Let’s Talk Charades

An author researches many topics along their writing journey. With my current work-in-progress set in the second half of the nineteenth century, my curiosity was stirred about children’s party games (and adult parlor games, too). Alice in Wonderland was written in 1865. An outdoor party game was croquet. You can learn about its history here.

Many games today are the offspring of early parlor games. You’ll find a list of them here. How many do you recognize, at least a version of, by a different name?

Upon further investigation of Charades as played in the 1800’s, I discovered a huge difference – one I’m going to have a little fun with for you today.

Instead of acting out the clues, the clues were actually spoken phrases or sentences with tricky wording — quite a contrast to the “no speaking” rule we follow today. Catch the last line in this quote!

Unlike modern charades, rather than cleverly acting out the word or short phrase answer, it was separated into syllables or portions which were described verbally and enigmatically. The challenge was not in assessing gestures and facial contortions, but in deciphering tricky language and comprehending vocabulary. Adding to the difficulty, the verse had to rhyme.
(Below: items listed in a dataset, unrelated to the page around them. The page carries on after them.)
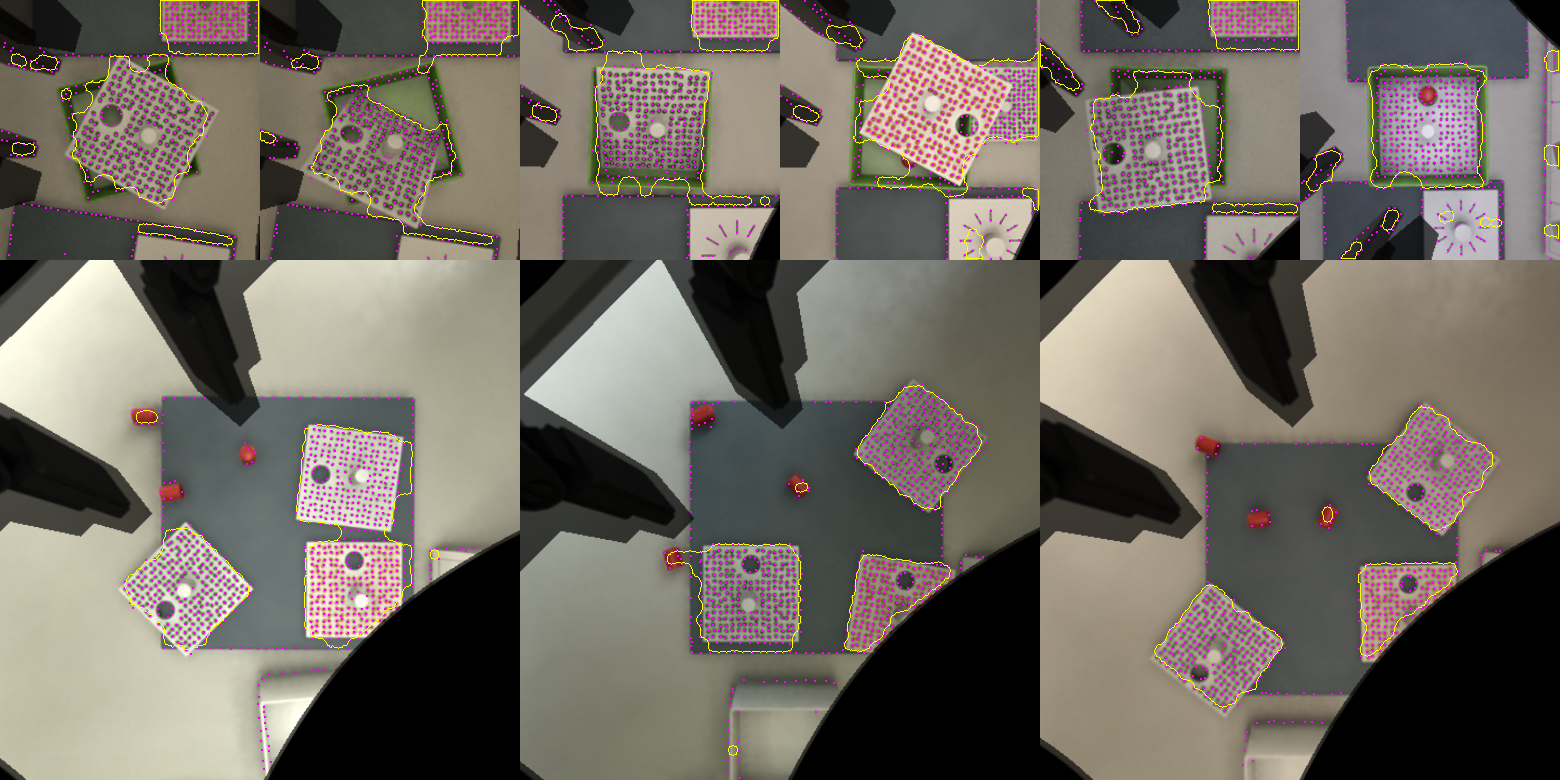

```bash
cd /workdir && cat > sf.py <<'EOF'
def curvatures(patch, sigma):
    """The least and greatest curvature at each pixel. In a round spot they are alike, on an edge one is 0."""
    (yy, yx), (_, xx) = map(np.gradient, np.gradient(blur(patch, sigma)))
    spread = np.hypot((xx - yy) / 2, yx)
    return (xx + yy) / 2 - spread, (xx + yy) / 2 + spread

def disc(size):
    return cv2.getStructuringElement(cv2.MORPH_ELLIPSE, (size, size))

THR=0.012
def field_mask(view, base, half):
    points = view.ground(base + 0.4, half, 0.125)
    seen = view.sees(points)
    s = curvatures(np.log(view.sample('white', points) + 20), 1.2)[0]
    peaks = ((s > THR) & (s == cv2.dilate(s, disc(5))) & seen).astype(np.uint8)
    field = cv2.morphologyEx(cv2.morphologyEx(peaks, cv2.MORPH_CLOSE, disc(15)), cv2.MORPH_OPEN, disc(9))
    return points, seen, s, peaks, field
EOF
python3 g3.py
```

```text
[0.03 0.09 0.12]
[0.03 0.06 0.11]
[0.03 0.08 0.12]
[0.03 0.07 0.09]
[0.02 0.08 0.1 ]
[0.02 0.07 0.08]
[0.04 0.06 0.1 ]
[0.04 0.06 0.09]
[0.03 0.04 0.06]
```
~ quote from Austen Authors

Read more about Charades from Austin Authors here. You’ll discover examples from Jane Eyre’s Emma. And a few others.

Trying my hand at this yesterday, I thought I had done a pretty good job before realizing my lines didn’t rhyme. So, with a bit of editing, here is my attempt.

A hideous wriggled clump created plights
of cirques and tightened bights.
Betokened oath endows
the honor of my vows.

Does your family play word games? How about charades? Give this version a try! It was fun coming up with these lines. Share yours, too. The clues above are for my work-in-progress, which I have entitled Tangled Promises.